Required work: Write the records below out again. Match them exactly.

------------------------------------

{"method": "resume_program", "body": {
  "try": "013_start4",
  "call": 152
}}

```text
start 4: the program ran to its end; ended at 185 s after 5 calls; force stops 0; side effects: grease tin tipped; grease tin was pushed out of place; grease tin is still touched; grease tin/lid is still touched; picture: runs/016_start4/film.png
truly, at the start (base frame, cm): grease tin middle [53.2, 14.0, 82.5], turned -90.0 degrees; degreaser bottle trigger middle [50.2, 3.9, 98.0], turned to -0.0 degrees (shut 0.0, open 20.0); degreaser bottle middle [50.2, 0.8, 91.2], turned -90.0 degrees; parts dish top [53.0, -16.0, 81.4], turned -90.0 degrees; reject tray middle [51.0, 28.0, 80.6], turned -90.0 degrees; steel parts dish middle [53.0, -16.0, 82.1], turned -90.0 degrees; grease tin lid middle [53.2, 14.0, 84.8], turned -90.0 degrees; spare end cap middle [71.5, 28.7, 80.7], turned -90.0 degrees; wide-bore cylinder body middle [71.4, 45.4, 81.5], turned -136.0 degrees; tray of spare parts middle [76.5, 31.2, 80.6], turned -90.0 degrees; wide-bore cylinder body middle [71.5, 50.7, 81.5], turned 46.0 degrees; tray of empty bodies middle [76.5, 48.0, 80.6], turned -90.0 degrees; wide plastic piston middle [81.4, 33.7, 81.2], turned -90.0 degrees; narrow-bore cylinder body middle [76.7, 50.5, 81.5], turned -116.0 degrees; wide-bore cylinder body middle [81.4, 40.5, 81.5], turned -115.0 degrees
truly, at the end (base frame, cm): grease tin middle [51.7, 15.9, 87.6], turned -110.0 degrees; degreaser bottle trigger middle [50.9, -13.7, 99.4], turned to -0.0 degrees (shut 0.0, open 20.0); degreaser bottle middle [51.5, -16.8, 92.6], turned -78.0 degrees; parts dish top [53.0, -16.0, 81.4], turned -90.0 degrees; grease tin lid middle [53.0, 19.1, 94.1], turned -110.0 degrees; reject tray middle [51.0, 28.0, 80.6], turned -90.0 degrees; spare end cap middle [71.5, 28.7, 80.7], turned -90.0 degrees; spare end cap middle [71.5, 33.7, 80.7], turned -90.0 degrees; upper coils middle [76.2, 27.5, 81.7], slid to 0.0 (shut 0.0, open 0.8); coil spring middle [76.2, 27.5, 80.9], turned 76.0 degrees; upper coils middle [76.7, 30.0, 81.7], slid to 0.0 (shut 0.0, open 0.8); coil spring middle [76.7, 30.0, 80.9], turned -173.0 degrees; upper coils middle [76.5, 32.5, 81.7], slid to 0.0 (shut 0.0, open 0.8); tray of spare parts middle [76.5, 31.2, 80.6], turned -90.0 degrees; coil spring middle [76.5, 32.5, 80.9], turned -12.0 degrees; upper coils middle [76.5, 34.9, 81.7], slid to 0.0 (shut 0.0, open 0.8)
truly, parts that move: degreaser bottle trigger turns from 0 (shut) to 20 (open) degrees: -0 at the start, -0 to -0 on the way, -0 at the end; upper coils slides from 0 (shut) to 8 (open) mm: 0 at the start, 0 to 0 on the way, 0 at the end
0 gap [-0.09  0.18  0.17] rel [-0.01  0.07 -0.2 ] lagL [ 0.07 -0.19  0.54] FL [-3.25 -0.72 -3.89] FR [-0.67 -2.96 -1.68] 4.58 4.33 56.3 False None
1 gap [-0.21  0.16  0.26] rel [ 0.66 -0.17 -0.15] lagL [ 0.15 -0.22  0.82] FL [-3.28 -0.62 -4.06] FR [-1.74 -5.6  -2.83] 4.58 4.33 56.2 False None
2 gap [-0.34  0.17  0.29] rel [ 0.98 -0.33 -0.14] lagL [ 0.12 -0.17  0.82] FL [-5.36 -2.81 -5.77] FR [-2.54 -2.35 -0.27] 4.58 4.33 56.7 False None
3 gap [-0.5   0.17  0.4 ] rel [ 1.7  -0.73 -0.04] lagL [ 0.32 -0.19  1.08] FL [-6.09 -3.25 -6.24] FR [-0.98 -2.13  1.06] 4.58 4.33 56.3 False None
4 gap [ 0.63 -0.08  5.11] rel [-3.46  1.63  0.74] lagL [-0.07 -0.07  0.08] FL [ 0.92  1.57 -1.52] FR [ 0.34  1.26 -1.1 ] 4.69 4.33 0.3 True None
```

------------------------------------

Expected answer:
{"method": "resume_program", "body": {
  "try": "013_start4",
  "call": 152
}}

```text
start 4: the program ran to its end; ended at 185 s after 5 calls; force stops 0; side effects: grease tin tipped; grease tin was pushed out of place; grease tin is still touched; grease tin/lid is still touched; picture: runs/016_start4/film.png
truly, at the start (base frame, cm): grease tin middle [53.2, 14.0, 82.5], turned -90.0 degrees; degreaser bottle trigger middle [50.2, 3.9, 98.0], turned to -0.0 degrees (shut 0.0, open 20.0); degreaser bottle middle [50.2, 0.8, 91.2], turned -90.0 degrees; parts dish top [53.0, -16.0, 81.4], turned -90.0 degrees; reject tray middle [51.0, 28.0, 80.6], turned -90.0 degrees; steel parts dish middle [53.0, -16.0, 82.1], turned -90.0 degrees; grease tin lid middle [53.2, 14.0, 84.8], turned -90.0 degrees; spare end cap middle [71.5, 28.7, 80.7], turned -90.0 degrees; wide-bore cylinder body middle [71.4, 45.4, 81.5], turned -136.0 degrees; tray of spare parts middle [76.5, 31.2, 80.6], turned -90.0 degrees; wide-bore cylinder body middle [71.5, 50.7, 81.5], turned 46.0 degrees; tray of empty bodies middle [76.5, 48.0, 80.6], turned -90.0 degrees; wide plastic piston middle [81.4, 33.7, 81.2], turned -90.0 degrees; narrow-bore cylinder body middle [76.7, 50.5, 81.5], turned -116.0 degrees; wide-bore cylinder body middle [81.4, 40.5, 81.5], turned -115.0 degrees
truly, at the end (base frame, cm): grease tin middle [51.7, 15.9, 87.6], turned -110.0 degrees; degreaser bottle trigger middle [50.9, -13.7, 99.4], turned to -0.0 degrees (shut 0.0, open 20.0); degreaser bottle middle [51.5, -16.8, 92.6], turned -78.0 degrees; parts dish top [53.0, -16.0, 81.4], turned -90.0 degrees; grease tin lid middle [53.0, 19.1, 94.1], turned -110.0 degrees; reject tray middle [51.0, 28.0, 80.6], turned -90.0 degrees; spare end cap middle [71.5, 28.7, 80.7], turned -90.0 degrees; spare end cap middle [71.5, 33.7, 80.7], turned -90.0 degrees; upper coils middle [76.2, 27.5, 81.7], slid to 0.0 (shut 0.0, open 0.8); coil spring middle [76.2, 27.5, 80.9], turned 76.0 degrees; upper coils middle [76.7, 30.0, 81.7], slid to 0.0 (shut 0.0, open 0.8); coil spring middle [76.7, 30.0, 80.9], turned -173.0 degrees; upper coils middle [76.5, 32.5, 81.7], slid to 0.0 (shut 0.0, open 0.8); tray of spare parts middle [76.5, 31.2, 80.6], turned -90.0 degrees; coil spring middle [76.5, 32.5, 80.9], turned -12.0 degrees; upper coils middle [76.5, 34.9, 81.7], slid to 0.0 (shut 0.0, open 0.8)
truly, parts that move: degreaser bottle trigger turns from 0 (shut) to 20 (open) degrees: -0 at the start, -0 to -0 on the way, -0 at the end; upper coils slides from 0 (shut) to 8 (open) mm: 0 at the start, 0 to 0 on the way, 0 at the end
0 gap [-0.09  0.18  0.17] rel [-0.01  0.07 -0.2 ] lagL [ 0.07 -0.19  0.54] FL [-3.25 -0.72 -3.89] FR [-0.67 -2.96 -1.68] 4.58 4.33 56.3 False None
1 gap [-0.21  0.16  0.26] rel [ 0.66 -0.17 -0.15] lagL [ 0.15 -0.22  0.82] FL [-3.28 -0.62 -4.06] FR [-1.74 -5.6  -2.83] 4.58 4.33 56.2 False None
2 gap [-0.34  0.17  0.29] rel [ 0.98 -0.33 -0.14] lagL [ 0.12 -0.17  0.82] FL [-5.36 -2.81 -5.77] FR [-2.54 -2.35 -0.27] 4.58 4.33 56.7 False None
3 gap [-0.5   0.17  0.4 ] rel [ 1.7  -0.73 -0.04] lagL [ 0.32 -0.19  1.08] FL [-6.09 -3.25 -6.24] FR [-0.98 -2.13  1.06] 4.58 4.33 56.3 False None
4 gap [ 0.63 -0.08  5.11] rel [-3.46  1.63  0.74] lagL [-0.07 -0.07  0.08] FL [ 0.92  1.57 -1.52] FR [ 0.34  1.26 -1.1 ] 4.69 4.33 0.3 True None
```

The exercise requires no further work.